Lyssavirus is rare, but deadly — what should you do if bat bites you?
A man in his 50s has died from lyssavirus in New South Wales after being bitten by a bat several months ago.
This is Australia's fourth human case of bat lyssavirus and the first confirmed case in NSW since the virus was first identified in 1996 in a black flying fox in Queensland. So what is lyssavirus? And how can you protect yourself if you come into contact with a bat?
Australian bat lyssavirus belongs to the Rhabdoviridae family, the same group of viruses that causes rabies.
It primarily infects bats. Active monitoring suggests fewer than 1 per cent of healthy bats carry the virus, though prevalence rises to 5–10 per cent in sick or injured bats. In bats, the virus often causes no obvious symptoms, though some show neurological signs such as disorientation, aggression, muscle spasms and paralysis. Some will die.
The virus has been confirmed in all four mainland flying fox species (Pteropus alecto, P. poliocephalus, P. scapulatus and P. conspicillatus) as well as the yellow-bellied sheathtail bat (Saccolaimus flaviventris), a species of microbat.
However, serological evidence – where scientists test for antibodies in bats' blood – suggests other microbats could be susceptible too. So we should be cautious with all Australian bat species when it comes to lyssavirus.
Unlike rabies, which causes roughly 59,000 human deaths annually, predominantly in Africa and Asia, human infection with bat lyssavirus is extremely rare. Australian bat lyssavirus, as the name suggests, is unique to Australia. But other bat lyssaviruses, such as European bat lyssavirus, have similarly caused rare human infections.
Human infection with bat lyssavirus occurs through direct contact with infected bat saliva via bites, scratches or open skin. It can also occur if our mucous membranes (eyes, nose, mouth) are exposed to bat saliva. There's no risk associated with bat faeces, urine, blood, or casual proximity to roosts.
If someone has been exposed, there's an incubation period which can range from weeks to more than two years. During this time the virus slowly moves through the body's nerves to the brain, staying hidden and symptom-free.
Treating the virus during the incubation period can prevent the illness. But if it's not treated, symptoms are serious and it's invariably fatal.
The nature of the illness in humans mirrors rabies, beginning with flu-like symptoms (fever, headache, fatigue), then quickly progressing to severe neurological disease, including paralysis, delirium, convulsions, and loss of consciousness. Death generally occurs within 1–2 weeks of symptom onset. All four recorded human cases in Australia – three in Queensland (in 1996, 1998 and 2013) and the recent NSW case – have been fatal.

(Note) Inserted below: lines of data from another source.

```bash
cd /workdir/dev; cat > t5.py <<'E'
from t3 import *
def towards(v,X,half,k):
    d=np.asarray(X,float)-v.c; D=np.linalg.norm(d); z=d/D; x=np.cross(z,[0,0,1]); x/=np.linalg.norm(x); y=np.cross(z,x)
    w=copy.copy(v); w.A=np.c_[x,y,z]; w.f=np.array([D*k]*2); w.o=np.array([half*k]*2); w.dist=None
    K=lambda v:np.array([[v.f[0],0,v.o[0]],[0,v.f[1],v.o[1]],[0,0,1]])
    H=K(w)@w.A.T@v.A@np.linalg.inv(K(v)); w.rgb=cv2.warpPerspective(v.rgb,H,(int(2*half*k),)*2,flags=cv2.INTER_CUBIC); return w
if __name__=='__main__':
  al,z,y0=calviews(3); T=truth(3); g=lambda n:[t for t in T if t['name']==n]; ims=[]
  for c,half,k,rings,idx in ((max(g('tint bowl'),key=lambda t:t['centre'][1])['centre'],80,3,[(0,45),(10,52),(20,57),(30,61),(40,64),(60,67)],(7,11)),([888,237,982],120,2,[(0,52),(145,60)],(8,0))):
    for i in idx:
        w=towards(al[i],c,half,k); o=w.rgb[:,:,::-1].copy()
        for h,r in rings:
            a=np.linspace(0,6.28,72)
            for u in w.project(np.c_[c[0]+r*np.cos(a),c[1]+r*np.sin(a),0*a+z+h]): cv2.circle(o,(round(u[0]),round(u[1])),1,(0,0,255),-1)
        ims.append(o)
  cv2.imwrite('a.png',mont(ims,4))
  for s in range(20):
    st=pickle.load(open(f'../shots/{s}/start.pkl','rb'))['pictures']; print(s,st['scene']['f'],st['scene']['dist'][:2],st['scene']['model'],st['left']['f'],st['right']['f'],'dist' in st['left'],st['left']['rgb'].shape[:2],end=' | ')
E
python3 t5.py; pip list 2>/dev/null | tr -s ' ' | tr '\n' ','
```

There's no effective treatment once symptoms develop If someone is potentially exposed to bat lyssavirus and seeks medical attention, they can be treated with post-exposure prophylaxis, consisting of rabies antibodies and the rabies vaccine. This intervention is highly effective if initiated promptly – preferably within 48 hours, and no later than seven days post-exposure – before the virus enters the central nervous system.
But no effective treatment exists for Australian bat lyssavirus once symptoms develop. Emerging research on monoclonal antibodies offers potential future therapies, however these are not yet available.
Pre-exposure rabies vaccination, involving three doses over one month, is recommended for high-risk groups. This includes veterinarians, animal handlers, wildlife rehabilitators, and laboratory workers handling lyssaviruses.
It's important for members of the public to avoid all direct contact with bats. Only vaccinated, trained professionals, such as wildlife carers or veterinarians, should handle bats.
Public education campaigns are essential to reduce risky interactions, especially in bat-populated areas. If you get bitten or scratched by a bat, it's vital to act immediately. Wash the wound thoroughly with soap and water for at least 15 minutes, apply an antiseptic (such as betadine), and seek urgent medical attention.
This tragic case in NSW underscores that while extremely rare, bat lyssavirus is an important public health threat. We need to see enhanced public awareness and ensure vaccination for high-risk groups, alongside ongoing bat monitoring and research into new treatments.